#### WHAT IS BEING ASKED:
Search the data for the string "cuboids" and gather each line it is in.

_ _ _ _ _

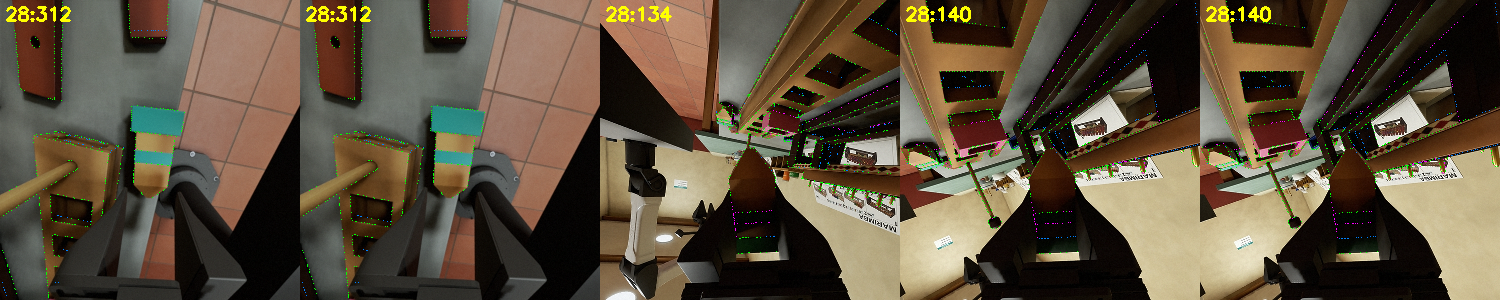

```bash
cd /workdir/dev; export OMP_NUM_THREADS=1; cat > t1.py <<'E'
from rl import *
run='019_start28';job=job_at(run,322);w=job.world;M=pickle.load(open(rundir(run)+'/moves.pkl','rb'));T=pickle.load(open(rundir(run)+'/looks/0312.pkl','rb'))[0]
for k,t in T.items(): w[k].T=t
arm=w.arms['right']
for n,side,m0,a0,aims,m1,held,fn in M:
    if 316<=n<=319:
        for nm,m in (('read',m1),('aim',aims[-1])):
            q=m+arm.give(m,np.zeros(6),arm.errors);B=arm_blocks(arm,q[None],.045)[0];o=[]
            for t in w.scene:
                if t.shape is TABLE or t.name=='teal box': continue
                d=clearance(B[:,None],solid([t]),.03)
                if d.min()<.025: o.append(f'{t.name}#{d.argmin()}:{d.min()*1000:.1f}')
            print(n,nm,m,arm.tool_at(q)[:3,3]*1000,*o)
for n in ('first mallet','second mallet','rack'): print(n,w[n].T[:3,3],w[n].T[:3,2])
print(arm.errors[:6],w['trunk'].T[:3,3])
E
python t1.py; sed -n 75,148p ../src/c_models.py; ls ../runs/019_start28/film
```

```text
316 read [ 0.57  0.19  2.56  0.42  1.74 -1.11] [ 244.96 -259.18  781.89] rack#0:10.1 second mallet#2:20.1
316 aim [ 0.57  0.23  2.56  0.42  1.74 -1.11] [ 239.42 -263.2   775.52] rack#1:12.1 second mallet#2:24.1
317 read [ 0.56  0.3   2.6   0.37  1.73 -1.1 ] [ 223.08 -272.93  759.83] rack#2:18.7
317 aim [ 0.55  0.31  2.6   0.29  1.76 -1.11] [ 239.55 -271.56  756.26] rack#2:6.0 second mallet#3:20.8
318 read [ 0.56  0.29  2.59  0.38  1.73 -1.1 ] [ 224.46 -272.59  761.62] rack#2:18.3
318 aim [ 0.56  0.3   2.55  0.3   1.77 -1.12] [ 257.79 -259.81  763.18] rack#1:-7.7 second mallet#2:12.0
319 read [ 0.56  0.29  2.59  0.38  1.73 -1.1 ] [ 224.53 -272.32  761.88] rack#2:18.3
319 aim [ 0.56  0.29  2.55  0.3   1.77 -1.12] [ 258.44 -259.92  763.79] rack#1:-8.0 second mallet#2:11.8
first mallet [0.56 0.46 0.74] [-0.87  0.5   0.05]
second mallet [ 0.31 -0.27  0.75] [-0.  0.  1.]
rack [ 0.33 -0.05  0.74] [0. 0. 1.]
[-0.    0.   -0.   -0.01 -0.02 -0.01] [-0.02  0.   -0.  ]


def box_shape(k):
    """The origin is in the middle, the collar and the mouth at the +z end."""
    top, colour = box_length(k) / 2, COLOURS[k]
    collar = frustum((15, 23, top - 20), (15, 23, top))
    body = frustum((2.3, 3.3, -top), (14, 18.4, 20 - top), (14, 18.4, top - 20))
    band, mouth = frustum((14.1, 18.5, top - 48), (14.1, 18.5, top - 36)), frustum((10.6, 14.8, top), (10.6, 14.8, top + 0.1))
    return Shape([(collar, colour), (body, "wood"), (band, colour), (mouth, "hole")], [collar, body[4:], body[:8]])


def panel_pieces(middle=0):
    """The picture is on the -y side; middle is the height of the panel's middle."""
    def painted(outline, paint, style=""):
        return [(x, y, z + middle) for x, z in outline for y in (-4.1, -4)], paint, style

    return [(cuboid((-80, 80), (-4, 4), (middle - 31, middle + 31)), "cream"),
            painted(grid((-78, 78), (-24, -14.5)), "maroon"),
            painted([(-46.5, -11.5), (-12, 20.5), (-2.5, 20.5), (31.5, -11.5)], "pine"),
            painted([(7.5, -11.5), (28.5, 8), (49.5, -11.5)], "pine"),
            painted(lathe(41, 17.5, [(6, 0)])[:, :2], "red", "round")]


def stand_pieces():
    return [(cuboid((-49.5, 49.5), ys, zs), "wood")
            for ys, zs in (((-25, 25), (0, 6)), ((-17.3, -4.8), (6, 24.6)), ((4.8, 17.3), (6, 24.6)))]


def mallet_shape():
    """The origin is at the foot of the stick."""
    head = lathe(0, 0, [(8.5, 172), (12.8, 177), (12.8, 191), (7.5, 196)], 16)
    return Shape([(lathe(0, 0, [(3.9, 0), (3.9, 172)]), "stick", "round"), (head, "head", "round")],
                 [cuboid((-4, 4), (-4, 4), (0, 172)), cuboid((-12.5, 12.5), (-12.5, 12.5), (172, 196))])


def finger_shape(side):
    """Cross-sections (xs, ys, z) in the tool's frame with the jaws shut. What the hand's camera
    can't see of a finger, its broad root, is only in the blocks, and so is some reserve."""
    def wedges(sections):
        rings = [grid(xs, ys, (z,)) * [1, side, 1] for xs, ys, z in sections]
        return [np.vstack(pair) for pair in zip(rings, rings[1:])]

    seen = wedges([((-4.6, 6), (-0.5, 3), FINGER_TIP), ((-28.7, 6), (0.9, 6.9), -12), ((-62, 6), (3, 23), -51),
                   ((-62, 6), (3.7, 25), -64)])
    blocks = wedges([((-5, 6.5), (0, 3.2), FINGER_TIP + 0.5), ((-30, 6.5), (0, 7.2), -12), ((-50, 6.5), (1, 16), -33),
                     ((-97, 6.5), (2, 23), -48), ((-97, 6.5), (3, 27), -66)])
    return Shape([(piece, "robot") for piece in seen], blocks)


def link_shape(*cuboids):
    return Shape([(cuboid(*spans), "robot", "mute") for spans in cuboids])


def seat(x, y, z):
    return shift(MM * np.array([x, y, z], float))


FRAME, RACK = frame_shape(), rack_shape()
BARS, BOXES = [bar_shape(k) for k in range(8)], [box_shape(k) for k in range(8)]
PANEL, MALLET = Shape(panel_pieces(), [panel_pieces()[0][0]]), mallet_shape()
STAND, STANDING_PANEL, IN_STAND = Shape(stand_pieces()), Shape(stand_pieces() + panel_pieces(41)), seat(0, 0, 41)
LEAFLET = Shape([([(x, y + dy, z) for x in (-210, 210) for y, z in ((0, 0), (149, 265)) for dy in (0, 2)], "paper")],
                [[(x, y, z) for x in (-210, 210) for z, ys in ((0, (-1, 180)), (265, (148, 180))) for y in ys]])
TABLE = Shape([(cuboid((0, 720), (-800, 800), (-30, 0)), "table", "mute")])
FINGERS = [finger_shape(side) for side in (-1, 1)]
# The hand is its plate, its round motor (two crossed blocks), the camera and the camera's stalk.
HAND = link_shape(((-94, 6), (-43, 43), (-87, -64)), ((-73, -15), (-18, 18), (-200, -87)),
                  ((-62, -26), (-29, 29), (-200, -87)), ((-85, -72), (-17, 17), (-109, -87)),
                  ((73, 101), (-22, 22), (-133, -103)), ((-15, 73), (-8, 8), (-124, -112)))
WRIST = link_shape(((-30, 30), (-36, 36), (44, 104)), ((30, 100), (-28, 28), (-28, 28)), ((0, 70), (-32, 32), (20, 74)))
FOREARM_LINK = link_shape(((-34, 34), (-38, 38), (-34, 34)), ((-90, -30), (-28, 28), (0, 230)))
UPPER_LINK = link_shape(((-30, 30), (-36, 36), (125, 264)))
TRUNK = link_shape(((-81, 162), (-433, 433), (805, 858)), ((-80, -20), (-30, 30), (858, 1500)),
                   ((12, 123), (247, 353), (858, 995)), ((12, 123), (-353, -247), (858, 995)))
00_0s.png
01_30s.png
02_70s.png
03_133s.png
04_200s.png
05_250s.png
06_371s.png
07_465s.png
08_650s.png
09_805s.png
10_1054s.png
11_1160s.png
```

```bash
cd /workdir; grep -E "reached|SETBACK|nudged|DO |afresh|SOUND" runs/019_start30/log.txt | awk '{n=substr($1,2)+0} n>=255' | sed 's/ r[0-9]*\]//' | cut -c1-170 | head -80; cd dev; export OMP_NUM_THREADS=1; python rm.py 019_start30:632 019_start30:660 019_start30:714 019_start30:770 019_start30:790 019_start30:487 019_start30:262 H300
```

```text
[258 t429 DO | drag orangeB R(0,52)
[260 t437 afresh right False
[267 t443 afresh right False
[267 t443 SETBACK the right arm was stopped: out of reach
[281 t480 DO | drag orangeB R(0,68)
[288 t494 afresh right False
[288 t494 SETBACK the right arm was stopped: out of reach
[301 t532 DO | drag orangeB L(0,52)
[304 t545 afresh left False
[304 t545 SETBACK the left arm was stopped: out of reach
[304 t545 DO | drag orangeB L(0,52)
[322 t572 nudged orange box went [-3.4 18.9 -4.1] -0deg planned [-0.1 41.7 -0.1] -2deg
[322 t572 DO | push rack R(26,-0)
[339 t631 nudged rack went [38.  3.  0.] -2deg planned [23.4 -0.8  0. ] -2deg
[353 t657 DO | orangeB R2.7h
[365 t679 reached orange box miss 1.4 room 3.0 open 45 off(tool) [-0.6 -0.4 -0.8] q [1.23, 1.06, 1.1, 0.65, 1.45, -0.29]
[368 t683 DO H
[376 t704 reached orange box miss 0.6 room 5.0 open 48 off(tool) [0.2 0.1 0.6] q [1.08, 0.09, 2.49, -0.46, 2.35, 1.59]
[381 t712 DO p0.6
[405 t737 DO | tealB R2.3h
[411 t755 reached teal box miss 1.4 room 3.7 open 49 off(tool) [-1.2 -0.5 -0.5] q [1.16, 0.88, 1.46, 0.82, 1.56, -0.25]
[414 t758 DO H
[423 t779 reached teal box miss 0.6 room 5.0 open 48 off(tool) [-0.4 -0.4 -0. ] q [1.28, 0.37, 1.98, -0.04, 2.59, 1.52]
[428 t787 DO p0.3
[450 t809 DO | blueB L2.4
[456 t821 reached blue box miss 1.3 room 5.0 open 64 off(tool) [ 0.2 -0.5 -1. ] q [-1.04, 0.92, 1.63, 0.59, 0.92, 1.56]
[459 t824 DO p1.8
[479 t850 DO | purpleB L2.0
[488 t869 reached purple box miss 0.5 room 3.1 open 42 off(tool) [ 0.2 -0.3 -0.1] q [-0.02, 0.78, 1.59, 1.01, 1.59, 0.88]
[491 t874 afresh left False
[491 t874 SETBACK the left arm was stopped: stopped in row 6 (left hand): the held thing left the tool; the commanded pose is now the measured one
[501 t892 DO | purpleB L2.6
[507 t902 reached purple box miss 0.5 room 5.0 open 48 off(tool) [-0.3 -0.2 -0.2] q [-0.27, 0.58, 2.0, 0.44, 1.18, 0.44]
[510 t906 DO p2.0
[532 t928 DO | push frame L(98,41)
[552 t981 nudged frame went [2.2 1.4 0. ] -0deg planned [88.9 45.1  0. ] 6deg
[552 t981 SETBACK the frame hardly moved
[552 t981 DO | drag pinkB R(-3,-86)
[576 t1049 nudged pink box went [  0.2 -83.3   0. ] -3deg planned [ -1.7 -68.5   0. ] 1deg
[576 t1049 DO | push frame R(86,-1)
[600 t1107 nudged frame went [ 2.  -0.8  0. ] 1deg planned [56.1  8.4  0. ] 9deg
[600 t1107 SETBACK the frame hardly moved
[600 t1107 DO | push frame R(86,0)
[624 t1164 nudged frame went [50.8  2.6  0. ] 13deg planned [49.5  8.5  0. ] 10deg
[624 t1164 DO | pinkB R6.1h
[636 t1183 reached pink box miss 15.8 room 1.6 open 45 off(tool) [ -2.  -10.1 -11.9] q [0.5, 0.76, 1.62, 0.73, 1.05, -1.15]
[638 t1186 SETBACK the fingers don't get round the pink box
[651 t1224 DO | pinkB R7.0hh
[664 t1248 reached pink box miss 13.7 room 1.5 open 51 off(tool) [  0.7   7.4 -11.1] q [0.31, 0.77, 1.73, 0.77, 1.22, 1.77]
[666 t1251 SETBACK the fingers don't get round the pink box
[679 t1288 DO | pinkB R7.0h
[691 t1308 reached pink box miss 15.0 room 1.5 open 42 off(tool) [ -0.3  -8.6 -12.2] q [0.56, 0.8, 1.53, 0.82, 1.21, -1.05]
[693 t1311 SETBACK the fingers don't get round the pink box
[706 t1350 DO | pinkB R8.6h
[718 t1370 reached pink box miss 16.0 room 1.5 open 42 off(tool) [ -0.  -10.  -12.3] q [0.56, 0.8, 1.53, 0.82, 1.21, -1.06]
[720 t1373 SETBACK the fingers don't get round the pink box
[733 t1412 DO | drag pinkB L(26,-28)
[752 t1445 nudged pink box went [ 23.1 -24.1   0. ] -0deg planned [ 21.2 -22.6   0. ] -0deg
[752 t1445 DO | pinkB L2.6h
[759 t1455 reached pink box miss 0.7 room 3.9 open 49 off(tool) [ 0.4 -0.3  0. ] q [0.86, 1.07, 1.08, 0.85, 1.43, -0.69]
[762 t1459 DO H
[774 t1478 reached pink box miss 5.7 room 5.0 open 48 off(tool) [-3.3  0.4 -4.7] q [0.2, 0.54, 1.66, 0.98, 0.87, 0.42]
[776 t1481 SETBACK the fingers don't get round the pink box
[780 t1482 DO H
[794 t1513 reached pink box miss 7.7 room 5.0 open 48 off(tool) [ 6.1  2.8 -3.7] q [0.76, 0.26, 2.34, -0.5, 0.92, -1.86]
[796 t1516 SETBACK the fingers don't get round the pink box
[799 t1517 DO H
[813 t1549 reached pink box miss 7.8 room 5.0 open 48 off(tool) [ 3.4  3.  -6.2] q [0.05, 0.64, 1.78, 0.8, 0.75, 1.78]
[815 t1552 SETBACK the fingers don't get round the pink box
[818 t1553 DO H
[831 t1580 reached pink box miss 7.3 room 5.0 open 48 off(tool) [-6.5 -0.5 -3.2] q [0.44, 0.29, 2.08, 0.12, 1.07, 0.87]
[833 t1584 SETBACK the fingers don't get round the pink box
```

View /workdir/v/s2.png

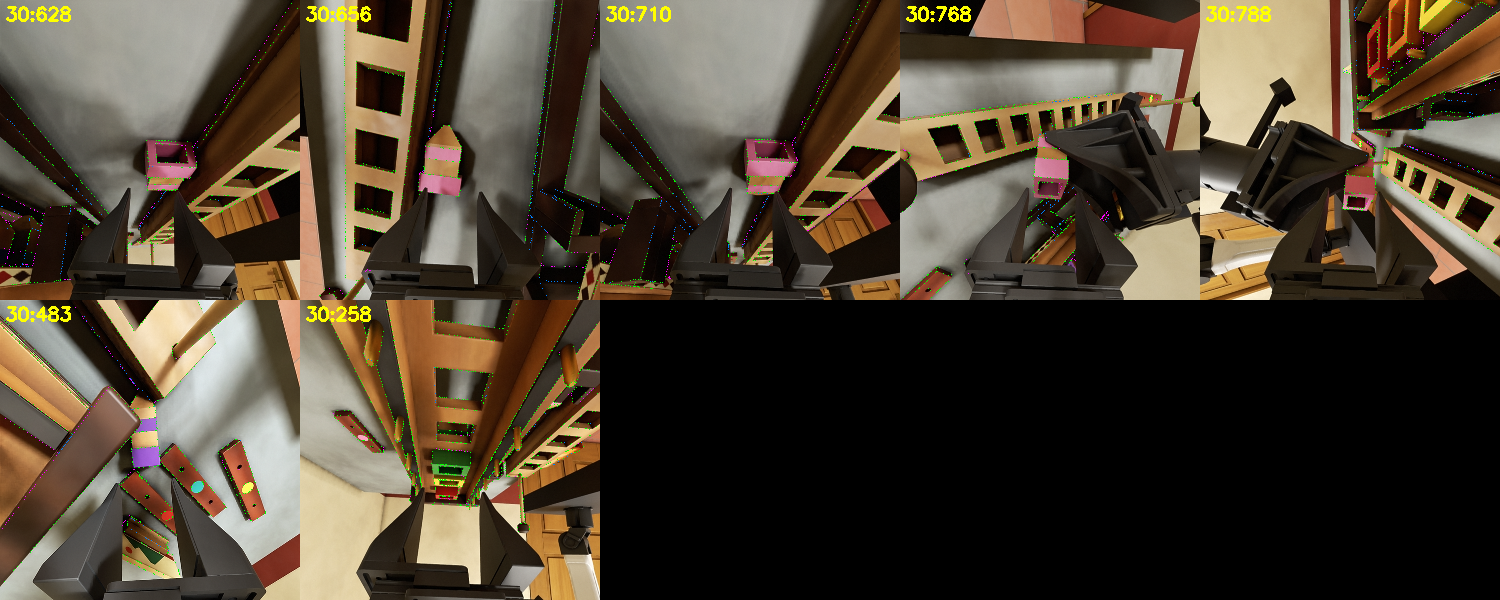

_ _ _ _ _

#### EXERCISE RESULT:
def link_shape(*cuboids):
    return Shape([(cuboid(*spans), "robot", "mute") for spans in cuboids])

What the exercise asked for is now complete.